Over several decades, a toxic combination of underfunding and stealth privatization efforts have brought Britain’s widely beloved NHS to its knees.

Natasha Hakimi Zapata

June 22, 2020

British Prime Minister Boris Johnson claps his hands outside 10 Downing Street during the weekly “Clap for our Carers” applause for the NHS and key workers on the front lines of the coronavirus.(Wiktor Szymanowicz / Barcroft Media via Getty Images)

Soon after Covid-19 started to sweep through the United Kingdom in March, thousands of residents began appearing at their windows every Thursday to applaud the National Health Service. While the pandemic has evidently caused a wave of renewed appreciation for the NHS, the universal health care system has been a source of immense British pride for over 70 years. What many Britons fail to realize, however, is that some of the past and present government officials clapping alongside them, including Prime Minister Boris Johnson, have had a hand in the decades-long efforts to privatize their beloved NHS.

Founded in 1948 by the Labour Health Minister Aneurin Bevan, the NHS rose from the ashes of World War II as part of a welfare state designed to slay the “five giant evils” outlined by the economist William Beveridge: want, disease, ignorance, squalor, and idleness. As Bevan envisioned the NHS, it would provide world-class medical care that was always “free at the point of delivery” for everyone, including nonresidents, overturning a system in which the majority, especially women and children, could not afford health care. With these principles at its core, the 1946 National Health Service Act lay the foundation for a radical redistribution of wealth by funding the service through a progressive tax on income.
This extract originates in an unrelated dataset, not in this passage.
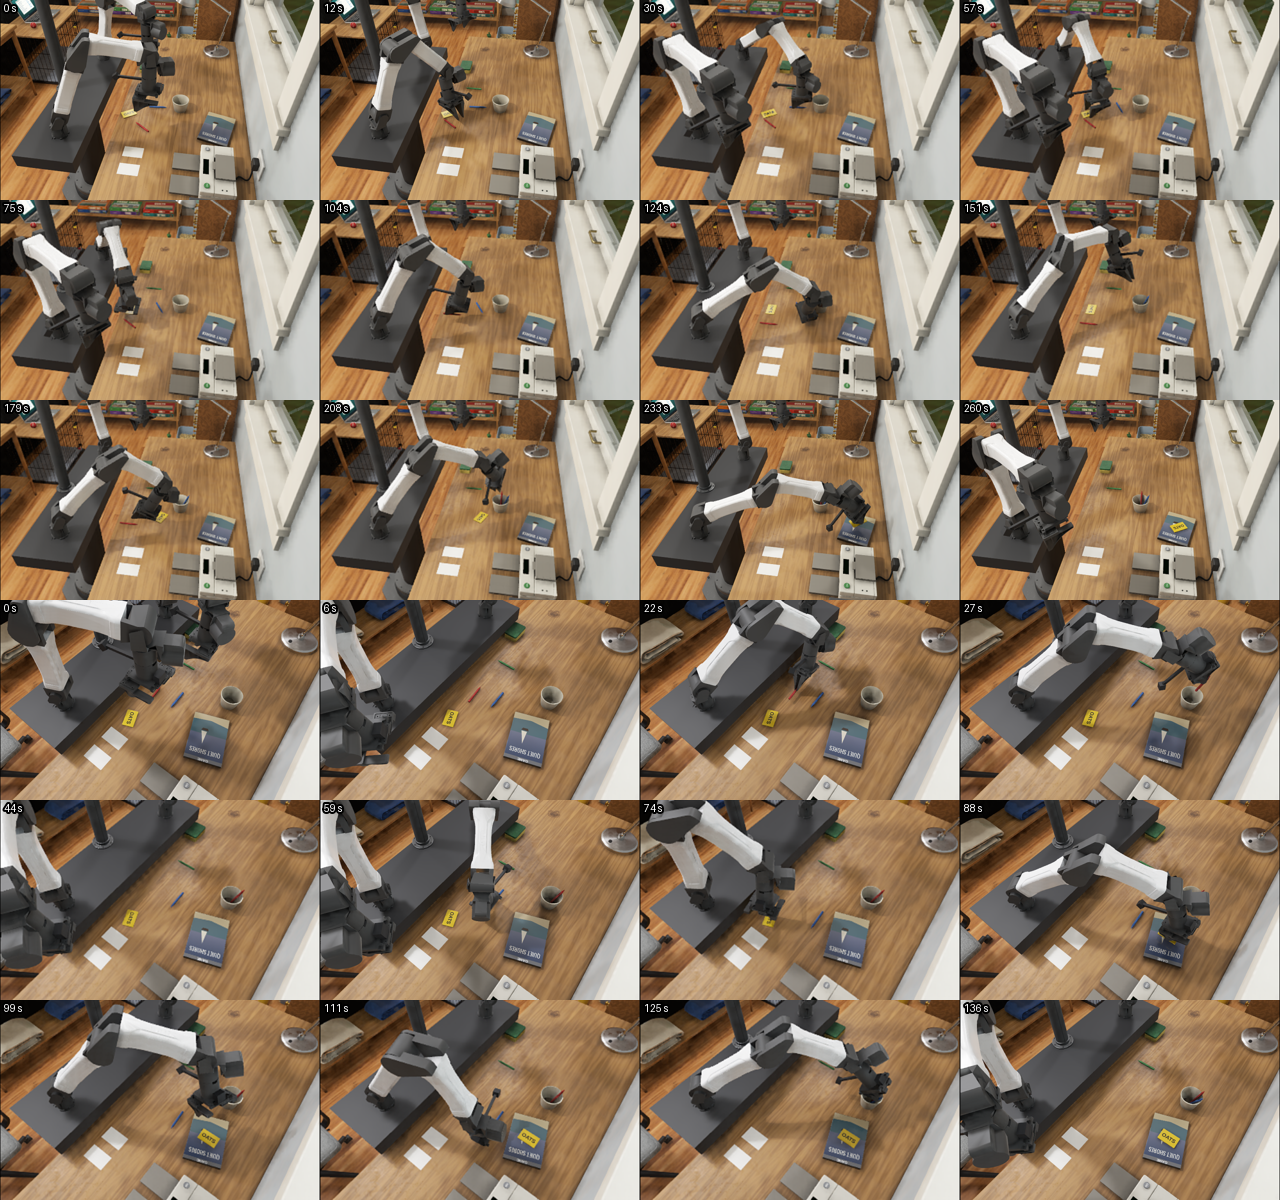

In its original iteration, the government transferred ownership of all existing hospitals in Britain to the NHS, which then employed staff, using taxpayer money, to deliver services without charging out-of-pocket fees. Some charges were implemented soon after its founding, including fees for dentures and glasses, as well as prescription payments brought in by Winston Churchill. Although many conservatives, including Churchill, opposed the idea of a fully public service, the story of the private sector’s incursion into Britain’s health service started on Margaret Thatcher’s watch.

“The privatization of the NHS began in the 1980s,” says Professor Allyson Pollock, author of NHS plc: the Privatisation of Our Health Care, “and it’s been an incremental process over several decades where there’s been an ideological commitment to the private sector despite great opposition from the public.”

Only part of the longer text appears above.